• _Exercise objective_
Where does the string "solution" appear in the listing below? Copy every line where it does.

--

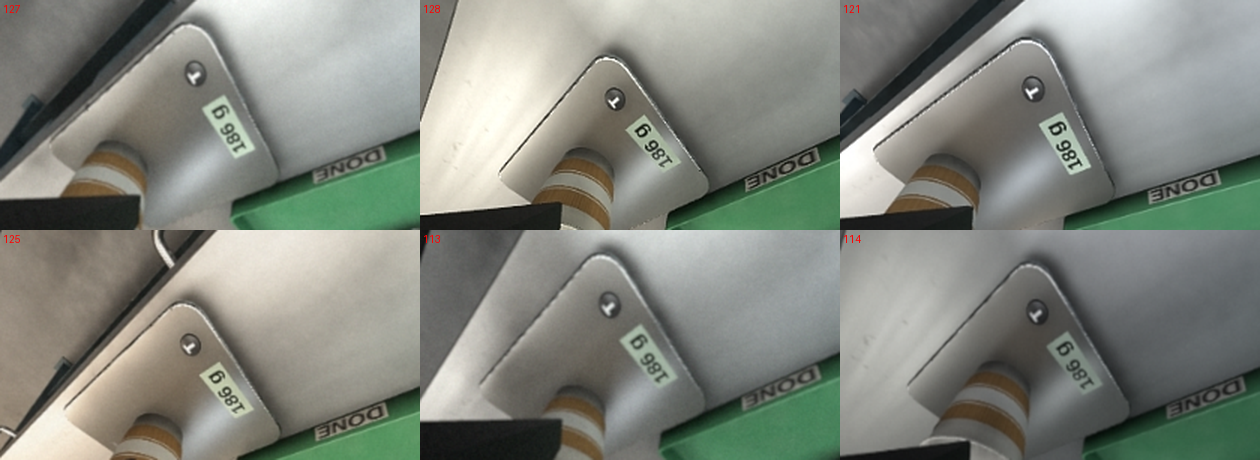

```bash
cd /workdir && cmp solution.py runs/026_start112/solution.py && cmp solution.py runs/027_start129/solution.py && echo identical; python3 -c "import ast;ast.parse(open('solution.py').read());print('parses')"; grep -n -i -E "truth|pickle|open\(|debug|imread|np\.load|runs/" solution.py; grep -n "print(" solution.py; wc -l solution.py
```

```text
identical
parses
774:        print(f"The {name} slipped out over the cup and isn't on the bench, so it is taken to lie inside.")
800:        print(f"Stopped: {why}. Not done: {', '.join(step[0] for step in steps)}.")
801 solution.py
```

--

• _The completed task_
cd /workdir && cmp solution.py runs/026_start112/solution.py && cmp solution.py runs/027_start129/solution.py && echo identical; python3 -c "import ast;ast.parse(open('solution.py').read());print('parses')"; grep -n -i -E "truth|pickle|open\(|debug|imread|np\.load|runs/" solution.py; grep -n "print(" solution.py; wc -l solution.py
801 solution.py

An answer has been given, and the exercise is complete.